Le hammam devint un lieu de retraite tranquille, dans une demi-pénombre, où régnait une atmosphère de farniente et de solitude. Sur le plan architectural, la voûte des plafonds fût abaissée, les bains se faisant plus petits et plus modestes. Alors que les Romains construisaient de grands thermes publics au centre-ville, les Arabes préférèrent en construire plusieurs plus petits disséminés à travers la ville, à la manière des balnea romains. Comme dans les thermes, le baigneur passait à travers une série de salles, mais leur importance respective différait.
Dans le hammam, le «tepidarium» romain fût réduit à un simple couloir menant des vestiaires au «harara» (chambre chaude) où l'on pouvait recevoir des massages spécialisés, ce qui n'était pas le cas dans le «caldarium» romain. Une petite pièce adjacente réservée au bain de vapeur remplaça le «laconium». Alors que le baigneur romain terminait sa séance dans une bibliothèque ou une étude, au hammam on se retrouvait dans la salle de départ, où l'on s'allongeait sur des couchettes, dans l'aire de repos : là, des serviteurs apportaient des boissons et rafraîchissaient les baigneurs avec des éventails.
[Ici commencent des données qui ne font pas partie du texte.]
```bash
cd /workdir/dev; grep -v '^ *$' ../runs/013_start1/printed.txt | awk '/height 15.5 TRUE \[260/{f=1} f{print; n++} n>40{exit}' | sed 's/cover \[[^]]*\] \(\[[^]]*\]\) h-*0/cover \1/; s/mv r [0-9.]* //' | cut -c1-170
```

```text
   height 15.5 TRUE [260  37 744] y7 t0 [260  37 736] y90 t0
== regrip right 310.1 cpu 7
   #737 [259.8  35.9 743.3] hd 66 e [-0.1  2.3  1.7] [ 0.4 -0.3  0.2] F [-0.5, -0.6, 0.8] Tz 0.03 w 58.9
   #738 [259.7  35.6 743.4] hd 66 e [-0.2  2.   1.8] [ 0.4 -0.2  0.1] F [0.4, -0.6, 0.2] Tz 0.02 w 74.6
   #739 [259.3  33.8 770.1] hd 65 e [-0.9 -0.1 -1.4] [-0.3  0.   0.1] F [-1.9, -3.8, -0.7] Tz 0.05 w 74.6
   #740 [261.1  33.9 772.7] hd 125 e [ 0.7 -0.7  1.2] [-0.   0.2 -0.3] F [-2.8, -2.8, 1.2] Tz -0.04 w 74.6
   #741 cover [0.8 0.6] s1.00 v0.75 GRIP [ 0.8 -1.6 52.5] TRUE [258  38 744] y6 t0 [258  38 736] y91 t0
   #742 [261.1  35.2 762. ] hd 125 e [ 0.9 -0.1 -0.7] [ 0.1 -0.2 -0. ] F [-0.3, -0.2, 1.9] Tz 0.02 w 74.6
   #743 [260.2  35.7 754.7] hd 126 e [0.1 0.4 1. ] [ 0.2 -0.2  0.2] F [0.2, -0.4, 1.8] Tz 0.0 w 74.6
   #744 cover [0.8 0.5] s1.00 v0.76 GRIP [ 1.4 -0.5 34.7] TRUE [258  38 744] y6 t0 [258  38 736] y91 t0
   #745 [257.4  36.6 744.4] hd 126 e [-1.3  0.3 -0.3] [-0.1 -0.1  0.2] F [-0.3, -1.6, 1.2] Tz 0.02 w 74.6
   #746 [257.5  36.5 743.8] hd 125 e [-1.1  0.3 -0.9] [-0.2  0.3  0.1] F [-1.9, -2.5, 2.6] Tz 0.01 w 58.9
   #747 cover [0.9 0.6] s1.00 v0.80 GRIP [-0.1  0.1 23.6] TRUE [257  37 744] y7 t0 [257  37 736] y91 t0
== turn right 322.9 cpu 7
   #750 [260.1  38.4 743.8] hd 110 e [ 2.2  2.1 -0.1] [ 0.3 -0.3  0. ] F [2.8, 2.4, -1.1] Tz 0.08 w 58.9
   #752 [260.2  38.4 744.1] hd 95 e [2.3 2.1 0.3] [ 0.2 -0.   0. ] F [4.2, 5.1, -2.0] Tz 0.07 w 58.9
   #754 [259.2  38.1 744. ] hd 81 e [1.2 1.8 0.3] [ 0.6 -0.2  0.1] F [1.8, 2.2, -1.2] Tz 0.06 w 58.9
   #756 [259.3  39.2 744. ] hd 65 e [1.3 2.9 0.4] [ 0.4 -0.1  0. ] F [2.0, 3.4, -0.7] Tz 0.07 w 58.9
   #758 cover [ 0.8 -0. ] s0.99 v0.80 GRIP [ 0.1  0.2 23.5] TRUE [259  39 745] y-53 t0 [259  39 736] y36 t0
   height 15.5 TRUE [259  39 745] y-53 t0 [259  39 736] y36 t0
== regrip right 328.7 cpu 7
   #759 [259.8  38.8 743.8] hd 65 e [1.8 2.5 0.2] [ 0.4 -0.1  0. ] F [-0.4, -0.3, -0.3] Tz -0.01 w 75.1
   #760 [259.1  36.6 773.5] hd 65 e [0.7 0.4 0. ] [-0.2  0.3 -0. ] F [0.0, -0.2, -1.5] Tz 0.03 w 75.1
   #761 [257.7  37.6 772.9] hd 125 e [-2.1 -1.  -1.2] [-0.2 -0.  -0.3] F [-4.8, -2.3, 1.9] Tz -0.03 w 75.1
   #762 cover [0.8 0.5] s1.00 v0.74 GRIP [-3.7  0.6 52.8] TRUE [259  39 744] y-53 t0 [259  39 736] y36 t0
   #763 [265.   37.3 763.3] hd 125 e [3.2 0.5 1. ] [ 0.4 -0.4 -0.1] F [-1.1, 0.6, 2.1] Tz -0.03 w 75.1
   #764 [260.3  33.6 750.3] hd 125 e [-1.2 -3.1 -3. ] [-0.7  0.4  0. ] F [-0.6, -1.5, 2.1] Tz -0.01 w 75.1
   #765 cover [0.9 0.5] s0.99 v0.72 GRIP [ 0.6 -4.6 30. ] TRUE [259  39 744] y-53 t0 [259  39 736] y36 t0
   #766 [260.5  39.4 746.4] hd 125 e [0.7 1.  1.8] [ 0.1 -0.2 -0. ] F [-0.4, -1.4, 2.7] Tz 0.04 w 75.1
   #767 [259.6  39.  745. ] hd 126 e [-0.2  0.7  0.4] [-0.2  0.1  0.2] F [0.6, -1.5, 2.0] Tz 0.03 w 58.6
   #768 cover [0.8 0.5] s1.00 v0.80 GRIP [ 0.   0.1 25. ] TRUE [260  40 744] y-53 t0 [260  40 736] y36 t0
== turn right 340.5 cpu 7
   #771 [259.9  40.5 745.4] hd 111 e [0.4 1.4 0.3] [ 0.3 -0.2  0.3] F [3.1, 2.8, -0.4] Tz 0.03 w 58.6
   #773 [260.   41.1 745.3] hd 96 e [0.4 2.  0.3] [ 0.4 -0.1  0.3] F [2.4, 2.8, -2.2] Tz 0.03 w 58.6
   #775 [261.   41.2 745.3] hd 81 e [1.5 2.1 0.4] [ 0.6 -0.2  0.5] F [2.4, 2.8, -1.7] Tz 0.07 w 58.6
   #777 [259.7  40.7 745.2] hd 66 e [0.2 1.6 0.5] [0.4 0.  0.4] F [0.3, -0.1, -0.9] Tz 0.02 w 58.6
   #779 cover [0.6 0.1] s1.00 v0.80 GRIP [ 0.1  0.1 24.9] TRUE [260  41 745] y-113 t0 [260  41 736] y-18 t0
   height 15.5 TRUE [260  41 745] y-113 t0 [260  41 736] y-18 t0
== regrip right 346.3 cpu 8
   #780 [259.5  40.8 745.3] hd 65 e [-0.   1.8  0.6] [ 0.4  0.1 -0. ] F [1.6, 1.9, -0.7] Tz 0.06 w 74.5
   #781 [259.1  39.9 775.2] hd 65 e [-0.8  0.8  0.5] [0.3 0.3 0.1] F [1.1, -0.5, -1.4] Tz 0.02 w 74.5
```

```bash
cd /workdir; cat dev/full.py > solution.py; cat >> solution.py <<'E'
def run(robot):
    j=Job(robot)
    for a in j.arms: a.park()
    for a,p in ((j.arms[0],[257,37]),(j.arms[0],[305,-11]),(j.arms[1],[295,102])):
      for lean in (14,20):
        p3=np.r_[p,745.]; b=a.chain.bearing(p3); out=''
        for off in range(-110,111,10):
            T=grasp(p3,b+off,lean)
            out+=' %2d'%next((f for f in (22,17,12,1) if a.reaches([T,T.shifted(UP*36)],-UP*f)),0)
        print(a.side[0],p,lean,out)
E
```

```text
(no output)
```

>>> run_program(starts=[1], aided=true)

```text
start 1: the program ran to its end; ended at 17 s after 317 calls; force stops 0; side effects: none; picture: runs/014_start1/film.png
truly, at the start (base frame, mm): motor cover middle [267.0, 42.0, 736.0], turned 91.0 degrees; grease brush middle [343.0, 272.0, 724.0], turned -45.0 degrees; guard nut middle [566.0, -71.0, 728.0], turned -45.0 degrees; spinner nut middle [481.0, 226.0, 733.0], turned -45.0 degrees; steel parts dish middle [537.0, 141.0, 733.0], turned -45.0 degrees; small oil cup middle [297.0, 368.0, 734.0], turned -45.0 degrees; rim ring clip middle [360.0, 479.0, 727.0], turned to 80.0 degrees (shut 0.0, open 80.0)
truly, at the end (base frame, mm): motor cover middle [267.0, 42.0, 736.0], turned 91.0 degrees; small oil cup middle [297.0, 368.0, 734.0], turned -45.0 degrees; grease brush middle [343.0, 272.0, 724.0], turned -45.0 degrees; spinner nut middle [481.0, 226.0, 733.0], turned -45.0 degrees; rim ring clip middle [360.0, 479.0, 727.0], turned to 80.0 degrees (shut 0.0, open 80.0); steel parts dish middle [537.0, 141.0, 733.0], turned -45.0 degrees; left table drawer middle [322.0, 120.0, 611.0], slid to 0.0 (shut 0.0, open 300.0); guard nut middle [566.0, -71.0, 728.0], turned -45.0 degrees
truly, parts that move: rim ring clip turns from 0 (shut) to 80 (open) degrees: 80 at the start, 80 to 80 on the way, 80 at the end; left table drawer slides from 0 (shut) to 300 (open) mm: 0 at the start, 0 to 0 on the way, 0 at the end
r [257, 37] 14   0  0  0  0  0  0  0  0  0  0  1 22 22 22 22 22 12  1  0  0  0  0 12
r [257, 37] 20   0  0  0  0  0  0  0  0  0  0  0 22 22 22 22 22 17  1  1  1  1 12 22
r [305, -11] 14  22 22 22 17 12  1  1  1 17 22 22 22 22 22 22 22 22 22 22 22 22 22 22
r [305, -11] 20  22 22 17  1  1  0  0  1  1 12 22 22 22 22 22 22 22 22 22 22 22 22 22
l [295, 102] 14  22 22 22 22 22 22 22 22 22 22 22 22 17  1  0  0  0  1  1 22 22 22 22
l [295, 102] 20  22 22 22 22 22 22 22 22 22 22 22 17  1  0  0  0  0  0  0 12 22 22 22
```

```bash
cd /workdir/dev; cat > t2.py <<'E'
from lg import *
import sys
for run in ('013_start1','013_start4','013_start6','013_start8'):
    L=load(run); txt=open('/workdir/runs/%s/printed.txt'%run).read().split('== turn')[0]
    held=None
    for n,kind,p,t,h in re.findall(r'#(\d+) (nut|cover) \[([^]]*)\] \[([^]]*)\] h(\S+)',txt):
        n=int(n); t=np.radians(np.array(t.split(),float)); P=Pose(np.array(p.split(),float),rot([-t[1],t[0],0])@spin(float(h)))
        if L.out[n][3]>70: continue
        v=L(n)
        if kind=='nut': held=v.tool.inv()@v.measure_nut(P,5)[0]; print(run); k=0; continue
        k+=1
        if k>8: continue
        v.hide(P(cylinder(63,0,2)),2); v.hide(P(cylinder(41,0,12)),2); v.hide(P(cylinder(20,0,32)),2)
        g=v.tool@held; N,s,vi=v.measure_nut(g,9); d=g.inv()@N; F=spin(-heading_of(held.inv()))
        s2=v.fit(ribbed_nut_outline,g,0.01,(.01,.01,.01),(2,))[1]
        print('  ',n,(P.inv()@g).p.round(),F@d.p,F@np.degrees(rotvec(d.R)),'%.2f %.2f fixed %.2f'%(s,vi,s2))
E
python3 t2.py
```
La pratique du hammam a suivi l'expansion de l'Islam, comme en témoignent les nombreux hammams toujours présents en Iran, en Asie Mineure, et à travers l'Afrique du Nord, depuis l'Égypte jusqu'au Maroc. Tout comme les bains romains, le hammam devint un endroit de rencontre. «Votre ville n'est pas parfaite tant qu'elle ne possède pas de bains» disait Abu Sir, un ancien historien Arabe.
Afin de promouvoir le hammam local, les prix d'entrée étaient si bas que tout le monde pouvait en profiter. «C'est au baigneur de payer selon son rang» ,dit un calife dans les contes des mille et une nuits. Les bains étaient l'un des rares endroits dans l'Islam à être accessibles à tous, depuis le matin très tôt jusqu'à tard le soir, parfois même plus longtemps. Si les gens allaient au hammam pour le plaisir du bain et de la conversation, ils y allaient aussi pour se purifier sur le plan spirituel. Il y avait toujours de bonnes raisons pour se purifier et se rappeler à Allah : avant de porter de nouveaux vêtements, après un long voyage ou une convalescence.